Eu tenho muito medo desses roncos.
Thor, por favor, pare.
Essa brincadeira não tem a mínima graça.
E esse sonoplasta escroto que não cessa de sacudir essas folhas gigantes de alumínio
E o céu que não pára de cair.
Perdeu a graça. Ça suffit. Chega.
Amém. Pronto. Agora acabem com isso logo.
* * *
E, aos outros deuses, chega de conspirações. Estou farejando mais uma.
Alô-ô, roteirista..
O argumento me parece ótimo, mas esse plotpoint acabou de virar a história de cabeça pra baixo mais uma vez. Muito provavelmente é uma falha no roteiro, um diálogo mal escrito ou algo do gênero.
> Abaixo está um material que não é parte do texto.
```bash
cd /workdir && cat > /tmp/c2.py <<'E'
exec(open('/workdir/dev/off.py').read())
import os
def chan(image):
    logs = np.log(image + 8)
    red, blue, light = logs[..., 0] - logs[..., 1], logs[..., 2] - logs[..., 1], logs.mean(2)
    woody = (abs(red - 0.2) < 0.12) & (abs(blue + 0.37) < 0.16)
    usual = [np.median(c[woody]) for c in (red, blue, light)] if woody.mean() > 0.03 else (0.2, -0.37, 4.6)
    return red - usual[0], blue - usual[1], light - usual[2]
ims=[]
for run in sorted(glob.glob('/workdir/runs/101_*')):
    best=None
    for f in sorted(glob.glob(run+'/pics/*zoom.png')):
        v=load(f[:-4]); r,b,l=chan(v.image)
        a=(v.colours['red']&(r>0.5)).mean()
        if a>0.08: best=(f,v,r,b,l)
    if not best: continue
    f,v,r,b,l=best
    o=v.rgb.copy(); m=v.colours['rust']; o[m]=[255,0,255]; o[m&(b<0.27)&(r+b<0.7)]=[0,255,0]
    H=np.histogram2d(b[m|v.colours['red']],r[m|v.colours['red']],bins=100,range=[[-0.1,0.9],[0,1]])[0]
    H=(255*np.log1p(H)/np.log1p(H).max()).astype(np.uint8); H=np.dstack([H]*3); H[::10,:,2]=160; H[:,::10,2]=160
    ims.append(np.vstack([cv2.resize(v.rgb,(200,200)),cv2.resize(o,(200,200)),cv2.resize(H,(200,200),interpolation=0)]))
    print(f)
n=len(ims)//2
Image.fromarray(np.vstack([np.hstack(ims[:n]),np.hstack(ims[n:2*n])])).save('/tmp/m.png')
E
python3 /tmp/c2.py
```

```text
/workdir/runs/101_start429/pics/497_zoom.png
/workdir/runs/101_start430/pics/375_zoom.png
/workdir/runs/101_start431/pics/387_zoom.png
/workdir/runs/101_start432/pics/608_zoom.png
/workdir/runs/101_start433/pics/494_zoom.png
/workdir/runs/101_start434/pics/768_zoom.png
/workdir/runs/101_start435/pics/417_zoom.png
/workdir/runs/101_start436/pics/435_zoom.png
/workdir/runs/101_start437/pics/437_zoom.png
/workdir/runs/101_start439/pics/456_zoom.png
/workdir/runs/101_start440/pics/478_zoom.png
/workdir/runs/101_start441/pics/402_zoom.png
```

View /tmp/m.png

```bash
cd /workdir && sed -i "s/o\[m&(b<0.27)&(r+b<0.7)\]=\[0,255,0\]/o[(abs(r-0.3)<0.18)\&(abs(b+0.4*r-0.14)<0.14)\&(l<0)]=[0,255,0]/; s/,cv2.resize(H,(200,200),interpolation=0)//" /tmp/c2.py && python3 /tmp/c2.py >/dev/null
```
Segundo Syd Field, o homem-referência para roteiros-padrão, enxutos e básicos - aquele que o bom roteirista aprende a copiar para depois fazer totalmente diferente, porque é necessário conhecer os padrões para romper com eles -, são necessários apenas 6 plotpoints durante a história para manter a atenção do espectador - e o que era um filme do David Lynch virou um episódio de Barrados No Baile, que provavelmente vai se desdobrar na cabecice de um Antonioni.
Tudo por causa de um diálogo de filme de suspense de segunda linha seguido de outro de filminho da Penny Marshall.
John Hughes, que é bom, nada.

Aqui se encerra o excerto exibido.